The county is home to 1.3 million people and since a proposal was put forward, media outlets have covered it extensively, leading a public debate about the merits of such a project to unfold.
“We’re preparing for drilling that’s going to happen anyway,” said Allegheny County Executive Rich Fitzgerald. “Everything around the park has been leased; it’s all private land. The companies we were approached by are not interested in drilling on park land.”
Fitzgerald said Range has 23,000 acres under lease in one corner of the county and another 58,000 acres near Westmoreland and Butler counties. Any drilling activity, he said, would occur 1,000 feet from the park’s property line.
At a lease bonus of $3,000 an acre, Allegheny could be looking at a $3 million windfall on that payment alone, with anywhere from 16-18% in royalties thereafter. Fitzgerald said it would ultimately be up to the county council to decide what to do with that money, but he suspects much of it will be reinvested into the county’s parks, some of which he said desperately need additional funding.
The county owns 12,000 acres in nine different parks and there has been further consideration to allow drilling near some of those, as well. Fitzgerald said he believes county council could approve the Deer Lakes agreement by the end of the first quarter or early in the second quarter of next year.
Local governments in Butler, Washington and Beaver counties are also considering proposals to drill on public land.
Consol Energy Inc. was given approval in August for a landmark proposal to drill on 10,000 acres on Pittsburgh International Airport land, which will add to Allegheny County’s fortunes (see Shale Daily, Aug. 29). And EQT Corp. has been busy conducting seismic testing in Butler, Washington and Allegheny counties as well.

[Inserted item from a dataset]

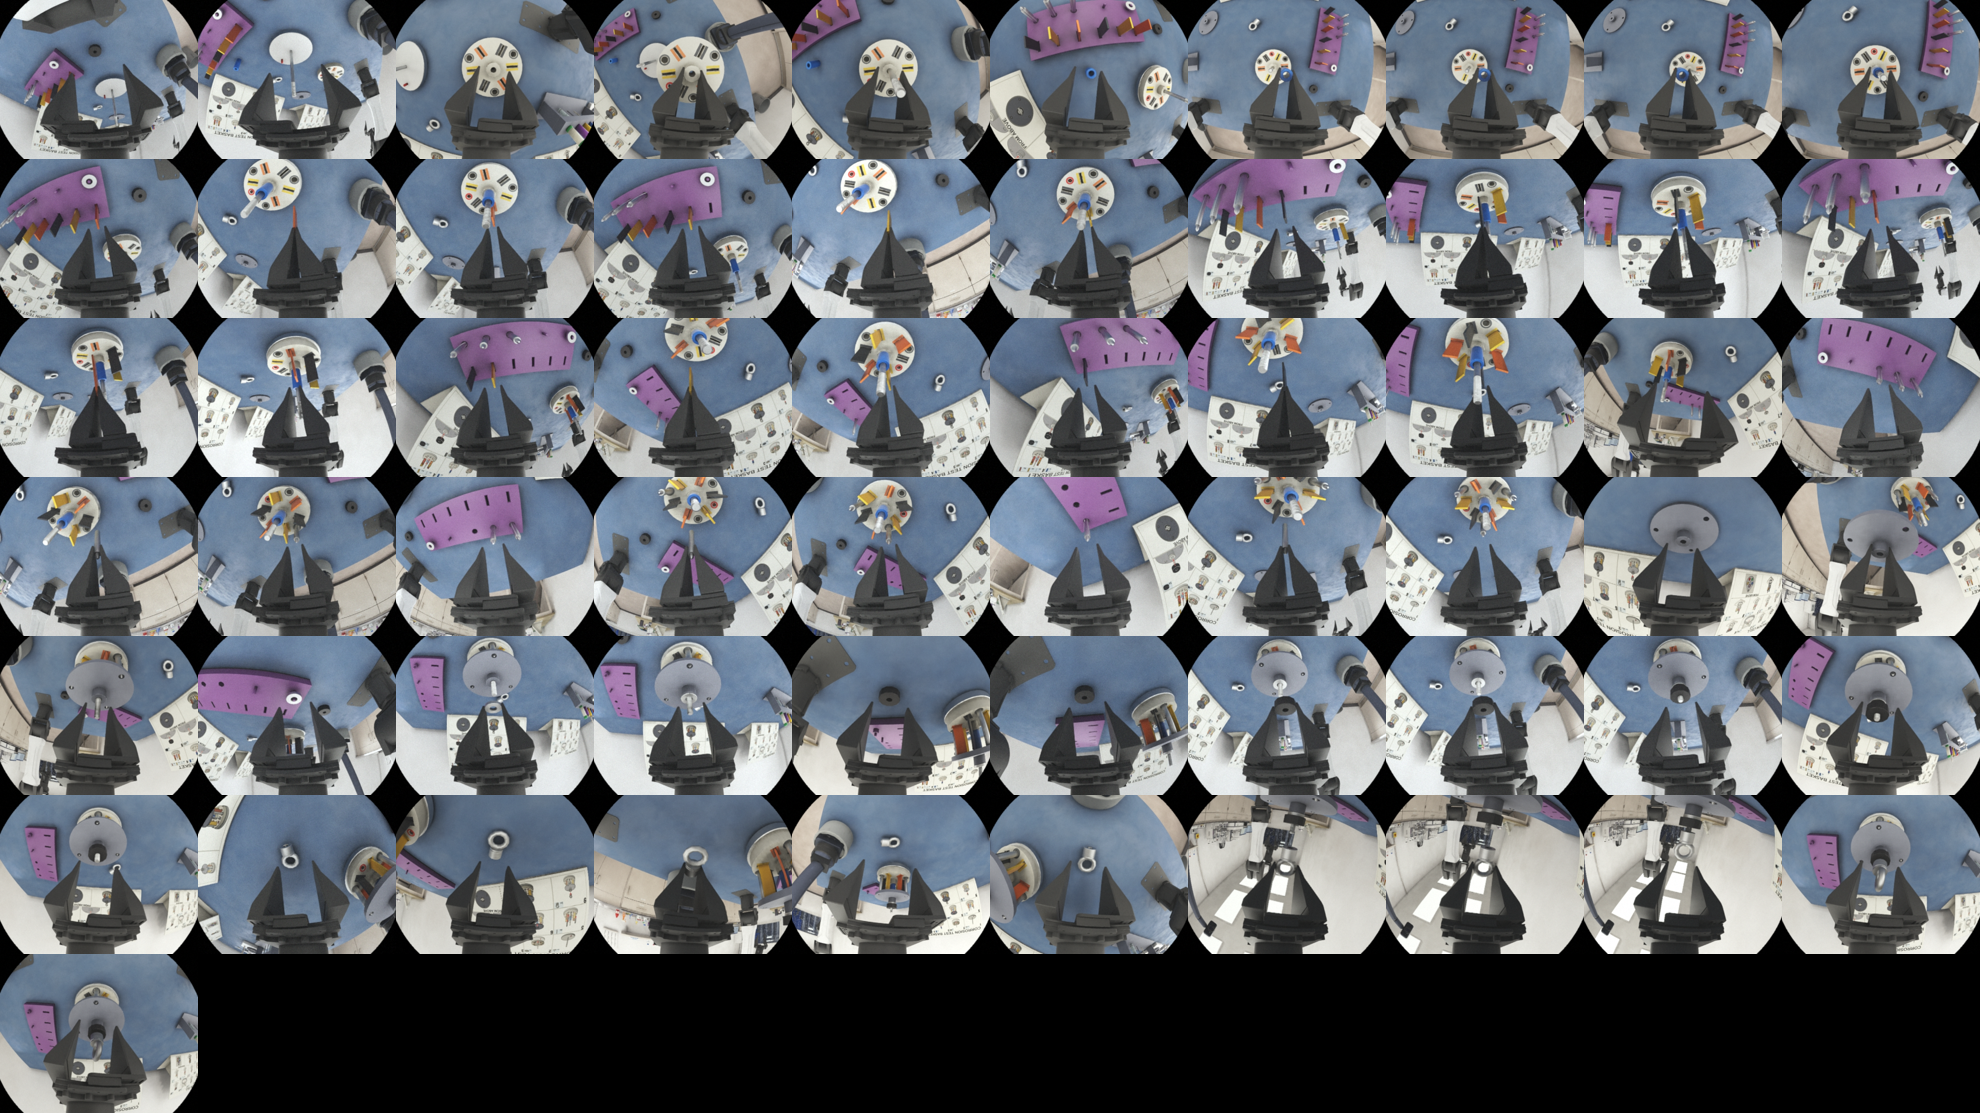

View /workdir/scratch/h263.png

Marcellus Shale Coalition spokesman Travis Windle said there are more than 50 rigs operating in the state, with most concentrated in its southwest corner. Moreover, as Kinder Morgan Partners converts to liquids more than 1,000 miles of the Tennessee Gas Pipeline, and as Mariner West and the Appalachia-to-Texas pipeline carry more ethane off the gas stream in the southwest, operations there are bound to stay consistent (see Shale Daily, August 9)
There are several ethane takeaway solutions to the Gulf Coast on the table, including Williams and Boardwalk Pipeline Partners’ Bluegrass Pipeline and one by Kinder Morgan and MarkWest Energy Partners LP. Sunoco Logistics Partners LP earlier this month launched a open season for another ethane solution, Mariner East 2 (see Shale Daily, Dec. 5).
If Bluegrass were to move forward, and that is questionable at this point, a section would originate in Mercer County, in the northwest, where since 2011 thousands of leases have been recorded, along with a similar trend in nearby Lawrence County.
Mercer County Recorder Dee Dee Zickar said that lease-grab appears to be tapering, adding that county officials remain optimistic about the boom in activity heading their way.
“There’s a possibility in a formation like the Marcellus that as you move northwest, things will get more wet than dry,” Engelder said. “The formations become shallower up there, which means the rock has not been heated as much as it has in the northeast.”
One problem in the Northeast, experts say, is the Marcellus is not as thick, which presents a challenge for horizontal drilling. Still, Hilcorp Energy Co., Royal Dutch Shell plc affiliate SWEPI LP nd Halcon Resources Corp. have been actively scooping up land for development there, records show.
“It’s all of the above; the attraction of multiple pay horizons is a big one,” Arthur, of the Marcellus Outreach Center said. “The Utica prospect alone could even be wetter in western Pennsylvania and Ohio; there’s not a lot of data, but the Marcellus is almost certainly wet in the northwest too. As you head that way, the rock shallows and thins and there could even be oil there.”